As we know, Java is highly object oriented. But what about its primitive data types? Are these objects? The answer to this question is no; the primitive data types in Java are not classes. Therefore, we lose the advantages that we have with classes when using the primitive data types. Here are some of the disadvantages:

·       The simple data types are not part of the Object hierarchy and therefore cannot be used as objects, as we would do with any other class in the Object hierarchy.

·         We cannot pass a primitive data type to a Java method by reference; it is always sent by value.

·         Two different methods in our program cannot refer to the same instance of a simple data type.

·         Some classes can use only objects and cannot use simple data types. For example, the Vector class we covered previously cannot hold a list of numbers.

To overcome this and other limitations, Java provides type wrappers for all its primitive data types.

·         The Integer class wraps an int data type,

·         the Float class wraps a float data type,

·         and so on…..

Each of the primitive data types is wrapped into a class having the same name as the data type but with the first letter capitalized. The exceptions are char, for which the wrapper class is called Character, and the int type, for which the wrapper class is Integer.

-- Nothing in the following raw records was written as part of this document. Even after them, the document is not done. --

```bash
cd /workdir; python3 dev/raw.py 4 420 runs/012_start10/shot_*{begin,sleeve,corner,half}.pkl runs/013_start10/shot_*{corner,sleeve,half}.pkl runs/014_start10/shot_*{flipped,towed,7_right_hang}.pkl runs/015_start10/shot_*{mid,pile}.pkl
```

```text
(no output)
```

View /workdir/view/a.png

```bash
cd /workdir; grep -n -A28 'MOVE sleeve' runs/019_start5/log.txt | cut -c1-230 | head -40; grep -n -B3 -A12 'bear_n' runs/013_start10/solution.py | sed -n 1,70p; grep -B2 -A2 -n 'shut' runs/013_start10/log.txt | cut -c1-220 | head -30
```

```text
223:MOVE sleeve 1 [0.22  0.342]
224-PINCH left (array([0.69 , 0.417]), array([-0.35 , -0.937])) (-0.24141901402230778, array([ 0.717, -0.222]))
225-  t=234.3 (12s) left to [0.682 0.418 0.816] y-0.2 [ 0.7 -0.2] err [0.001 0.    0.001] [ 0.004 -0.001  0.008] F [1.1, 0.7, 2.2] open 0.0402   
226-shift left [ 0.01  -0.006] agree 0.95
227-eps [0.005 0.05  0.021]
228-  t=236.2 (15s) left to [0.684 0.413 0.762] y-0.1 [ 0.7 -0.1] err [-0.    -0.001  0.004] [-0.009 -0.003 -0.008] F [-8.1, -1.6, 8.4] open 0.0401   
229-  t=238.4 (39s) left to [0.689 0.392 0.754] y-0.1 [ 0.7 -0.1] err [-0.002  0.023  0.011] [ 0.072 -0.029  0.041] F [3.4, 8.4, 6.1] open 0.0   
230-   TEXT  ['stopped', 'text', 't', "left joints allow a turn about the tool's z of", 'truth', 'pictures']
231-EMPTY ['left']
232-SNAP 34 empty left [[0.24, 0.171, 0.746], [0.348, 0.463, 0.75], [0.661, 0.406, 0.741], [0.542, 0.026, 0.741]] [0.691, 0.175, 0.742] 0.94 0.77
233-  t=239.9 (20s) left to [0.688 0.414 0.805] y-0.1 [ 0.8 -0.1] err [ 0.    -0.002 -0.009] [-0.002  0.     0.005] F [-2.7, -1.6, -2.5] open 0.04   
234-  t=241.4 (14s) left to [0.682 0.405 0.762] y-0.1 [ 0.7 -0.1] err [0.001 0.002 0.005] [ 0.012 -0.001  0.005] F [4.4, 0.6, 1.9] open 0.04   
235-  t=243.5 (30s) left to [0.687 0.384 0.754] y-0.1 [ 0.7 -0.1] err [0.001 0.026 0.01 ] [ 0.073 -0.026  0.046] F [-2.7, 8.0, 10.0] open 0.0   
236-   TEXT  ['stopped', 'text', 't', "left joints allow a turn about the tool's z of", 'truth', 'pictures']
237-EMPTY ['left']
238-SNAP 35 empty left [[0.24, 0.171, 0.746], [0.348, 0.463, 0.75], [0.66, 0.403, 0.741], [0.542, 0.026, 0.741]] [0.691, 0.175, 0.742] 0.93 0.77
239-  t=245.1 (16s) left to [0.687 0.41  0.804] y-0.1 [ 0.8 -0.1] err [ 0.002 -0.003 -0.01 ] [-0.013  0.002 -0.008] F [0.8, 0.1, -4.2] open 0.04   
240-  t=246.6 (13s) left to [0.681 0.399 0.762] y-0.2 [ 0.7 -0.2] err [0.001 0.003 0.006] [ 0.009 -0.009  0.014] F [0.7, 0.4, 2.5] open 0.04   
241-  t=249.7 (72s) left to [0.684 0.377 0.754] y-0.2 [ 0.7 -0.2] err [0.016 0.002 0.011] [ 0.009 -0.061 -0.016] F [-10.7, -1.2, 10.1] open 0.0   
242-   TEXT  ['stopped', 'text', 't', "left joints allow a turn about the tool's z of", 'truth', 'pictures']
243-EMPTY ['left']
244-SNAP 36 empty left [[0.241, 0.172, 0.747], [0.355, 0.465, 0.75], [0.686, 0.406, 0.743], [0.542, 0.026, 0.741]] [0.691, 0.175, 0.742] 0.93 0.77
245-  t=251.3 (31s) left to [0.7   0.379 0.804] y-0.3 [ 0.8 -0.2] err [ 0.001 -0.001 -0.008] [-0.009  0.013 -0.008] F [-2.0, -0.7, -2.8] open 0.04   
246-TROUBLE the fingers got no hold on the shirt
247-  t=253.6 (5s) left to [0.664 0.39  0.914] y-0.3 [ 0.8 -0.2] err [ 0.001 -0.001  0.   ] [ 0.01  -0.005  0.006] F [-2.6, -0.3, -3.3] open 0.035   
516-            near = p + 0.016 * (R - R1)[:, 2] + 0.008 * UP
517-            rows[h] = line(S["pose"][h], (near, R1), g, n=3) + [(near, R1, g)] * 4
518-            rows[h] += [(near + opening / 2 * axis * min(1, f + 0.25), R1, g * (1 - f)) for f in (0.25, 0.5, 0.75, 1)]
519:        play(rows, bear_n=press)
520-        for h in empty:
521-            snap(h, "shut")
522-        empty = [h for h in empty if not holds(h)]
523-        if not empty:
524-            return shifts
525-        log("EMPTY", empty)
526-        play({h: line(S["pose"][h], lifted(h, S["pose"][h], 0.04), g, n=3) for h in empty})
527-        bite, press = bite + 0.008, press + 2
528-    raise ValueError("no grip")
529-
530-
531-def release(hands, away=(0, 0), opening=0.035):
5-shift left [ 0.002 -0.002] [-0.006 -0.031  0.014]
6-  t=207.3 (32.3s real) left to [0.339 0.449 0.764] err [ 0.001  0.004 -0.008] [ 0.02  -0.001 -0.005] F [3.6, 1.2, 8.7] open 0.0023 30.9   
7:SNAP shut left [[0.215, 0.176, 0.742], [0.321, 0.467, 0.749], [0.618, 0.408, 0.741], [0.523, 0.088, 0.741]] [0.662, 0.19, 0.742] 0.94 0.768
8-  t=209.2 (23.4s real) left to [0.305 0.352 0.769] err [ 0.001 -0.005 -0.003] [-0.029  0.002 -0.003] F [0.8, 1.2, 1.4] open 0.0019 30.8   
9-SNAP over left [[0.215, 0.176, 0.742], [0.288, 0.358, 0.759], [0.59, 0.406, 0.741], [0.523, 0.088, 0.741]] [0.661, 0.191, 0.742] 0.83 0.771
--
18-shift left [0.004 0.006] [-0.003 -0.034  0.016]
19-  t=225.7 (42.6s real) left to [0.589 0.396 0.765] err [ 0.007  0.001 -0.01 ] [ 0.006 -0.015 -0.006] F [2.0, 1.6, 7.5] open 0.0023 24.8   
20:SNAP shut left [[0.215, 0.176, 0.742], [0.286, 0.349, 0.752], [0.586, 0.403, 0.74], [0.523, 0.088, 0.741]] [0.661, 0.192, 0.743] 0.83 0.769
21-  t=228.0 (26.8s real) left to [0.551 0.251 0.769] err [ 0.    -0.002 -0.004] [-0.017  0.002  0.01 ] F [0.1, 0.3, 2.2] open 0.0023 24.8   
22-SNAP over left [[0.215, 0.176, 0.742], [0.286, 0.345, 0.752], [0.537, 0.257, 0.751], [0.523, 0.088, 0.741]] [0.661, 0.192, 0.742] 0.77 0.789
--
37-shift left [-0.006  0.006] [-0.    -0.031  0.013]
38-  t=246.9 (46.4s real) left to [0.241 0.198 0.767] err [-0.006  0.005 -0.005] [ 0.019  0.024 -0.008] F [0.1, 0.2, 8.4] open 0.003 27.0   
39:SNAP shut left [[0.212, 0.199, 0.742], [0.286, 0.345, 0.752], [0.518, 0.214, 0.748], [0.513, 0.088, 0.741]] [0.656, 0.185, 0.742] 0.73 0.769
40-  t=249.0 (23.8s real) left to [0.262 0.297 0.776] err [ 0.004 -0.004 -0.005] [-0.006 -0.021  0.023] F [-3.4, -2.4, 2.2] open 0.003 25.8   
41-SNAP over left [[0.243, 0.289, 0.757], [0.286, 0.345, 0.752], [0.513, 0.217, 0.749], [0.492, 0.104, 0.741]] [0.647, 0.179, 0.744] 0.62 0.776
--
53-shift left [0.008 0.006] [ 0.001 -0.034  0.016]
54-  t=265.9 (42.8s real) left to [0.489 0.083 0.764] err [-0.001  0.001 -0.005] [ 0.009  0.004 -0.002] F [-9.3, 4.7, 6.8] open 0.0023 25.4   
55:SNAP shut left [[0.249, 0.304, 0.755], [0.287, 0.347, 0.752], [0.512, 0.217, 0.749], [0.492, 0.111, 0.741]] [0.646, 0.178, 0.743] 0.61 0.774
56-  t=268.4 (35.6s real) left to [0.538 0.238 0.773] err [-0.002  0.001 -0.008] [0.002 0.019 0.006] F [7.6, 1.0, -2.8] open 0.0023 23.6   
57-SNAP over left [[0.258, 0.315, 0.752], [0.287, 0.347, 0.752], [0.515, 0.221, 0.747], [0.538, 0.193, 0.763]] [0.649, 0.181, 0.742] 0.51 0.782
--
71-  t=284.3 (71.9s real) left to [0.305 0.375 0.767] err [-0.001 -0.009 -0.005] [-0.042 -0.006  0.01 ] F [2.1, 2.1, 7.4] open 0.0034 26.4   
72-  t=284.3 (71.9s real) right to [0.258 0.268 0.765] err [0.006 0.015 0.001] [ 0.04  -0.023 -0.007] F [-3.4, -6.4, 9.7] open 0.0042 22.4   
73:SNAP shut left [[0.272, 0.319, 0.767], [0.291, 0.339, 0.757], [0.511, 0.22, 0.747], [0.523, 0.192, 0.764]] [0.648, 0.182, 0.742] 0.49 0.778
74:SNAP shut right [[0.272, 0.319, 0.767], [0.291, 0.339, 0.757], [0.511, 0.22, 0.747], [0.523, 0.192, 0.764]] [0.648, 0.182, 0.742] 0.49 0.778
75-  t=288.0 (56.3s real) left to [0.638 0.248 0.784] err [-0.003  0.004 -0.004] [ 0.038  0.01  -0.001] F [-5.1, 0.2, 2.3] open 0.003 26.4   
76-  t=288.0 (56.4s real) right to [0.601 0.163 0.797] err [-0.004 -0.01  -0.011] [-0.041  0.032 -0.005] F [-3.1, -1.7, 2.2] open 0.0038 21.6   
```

All these wrapper classes are derived from the Number class.

Important Fields and methods provided by Wrapper Classes

Let’s go over a few important fields and methods of these wrapper classes that we will use frequently.

·         The MAX_VALUE and MIN_VALUE fields define the maximum and the minimum values for the data type being wrapped.

·         The parseInt method (and the parseXxx methods for other data types) takes a string argument with an optional radix argument and returns the corresponding data type to the caller after converting the value specified in its argument.

·      The valueOf method takes a primitive data type as its argument and returns an object of the corresponding wrapper class.

·         The toString method returns the string representation of the value of the wrapped primitive data type.

·         These classes also provide a xxxValue() method that returns the wrapped primitive type.

For example, the booleanValue method of the class Boolean will return a boolean data type, and the intValue method of the class Integer will return an int variable.

For simple tasks, primitives are easy to use because we can use many of the operators on them, rather than calling methods.

Here are some features of these wrapper classes worth noting:

·         All the methods of the wrapper classes are static

·         A wrapper class does not contain constructors

·         And the objects of the wrapper classes are immutable, which means that once a value is assigned to a wrapper class object, it cannot be changed.